Постепенно жизнь налаживалась. Стала заведующей отделением. К началу нового века меня, кажется, знали все не только в районной больнице, но и жители близлежащих к городку деревень. Я никому не отказывала в помощи. Мне казалось, что если я пройду мимо человеческой боли, то предам не только свою совесть, но и память мамы.
— Слушай, Юля! — часто попрекали меня коллеги. — Ты совсем не думаешь о личной жизни! Ну сколько можно работать? Видная женщина, мужики заглядываются, а ты, кроме больных, никого не замечаешь. Так и пролетишь мимо всего!
Я молча улыбалась, признавая их правоту, но по-другому просто не могла. Нет! Честно пыталась несколько раз закрутить романы, только не моё, видимо. Моей помощи ждут люди, а я, вместо того, чтобы облегчить им боль, сижу напротив чужого мужчины, кокетничаю бездарно и делаю вид, что мне нравится принесённое им шампанское и почти просроченные конфеты.
Тик-так… Тик-так…
Коллеги оказались правы. Всё пролетело мимо меня. Первые головные боли я просто заглушала таблетками. Потом они участились до такой степени, что волей-неволей, но пошла к нашему невропатологу, особо не надеясь на какой-нибудь вразумительный диагноз. Я бы таких коновалов, как он, на пушечный выстрел к пациентам не допускала. Но другого, к несчастью, нет. Не едут к нам молодые талантливые специалисты.
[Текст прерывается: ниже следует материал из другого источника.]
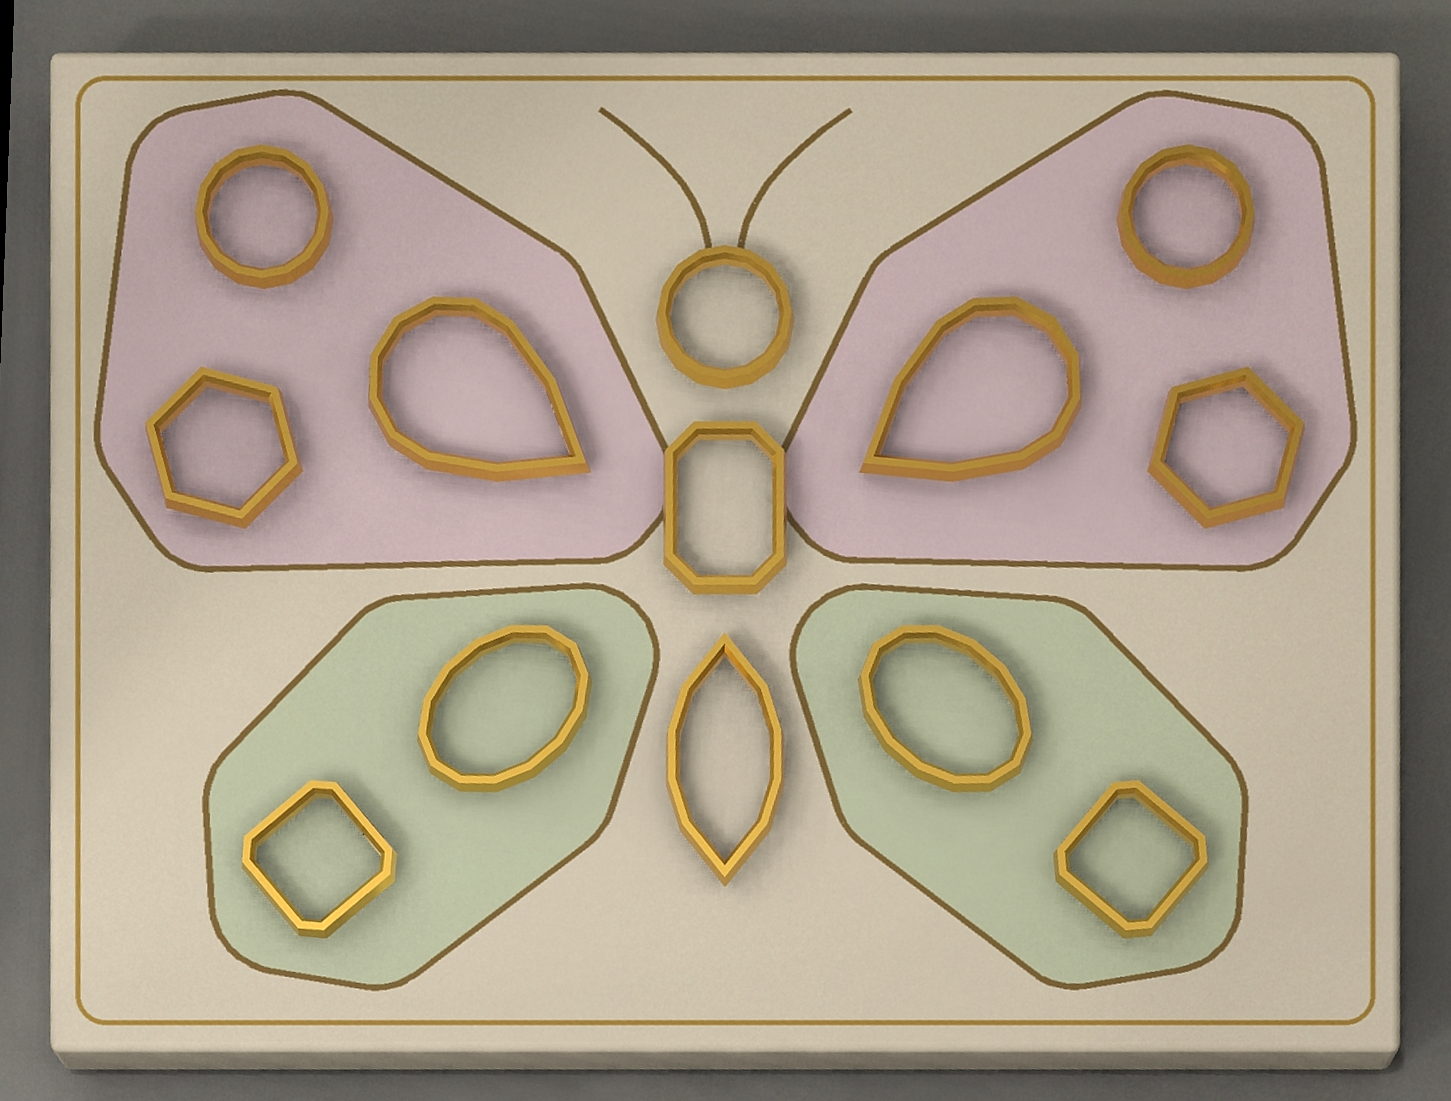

Так и есть, зря явилась. Дыша в сторону, чтобы я не почувствовала остатки вчерашнего перегара, он что-то пробубнил про переутомление и назначил таблетки, которые давно пью и без его “мудрого” совета.
Резко упало зрение. Начались судороги и потери сознания. Нечасто, но симптоматика отвратная.
Первым забил в колокол наш главврач Пётр Юрьевич. Чуть ли не силком потащил меня на недавно установленный аппарат МРТ. Ничего не выявили.
— Нужно с контрастом! И чтобы люди поумнее нас, "лапотников", посмотрели! — уверенно заявил он и связался со своими коллегами из Орла.
Делать нечего. Скрепя сердце, поехала.
Вначале всё, кроме анализов, показывало, что я здорова как лошадь. Уже хотели отпускать, но один ординатор заикнулся о саркоме мозга. Лечащий врач в серьёзном профессорском чине не стал отмахиваться от слов молодого дарования.
Она… Всего лишь 2 % “счастливчиков” встречаются с этой дрянью. Я из их числа.
Как приехала домой, почти не помню. Это всё… Это конец всему.
— Ты, кажется, из Ленинграда? — выслушав дурные вести, поинтересовался Пётр Юрьевич.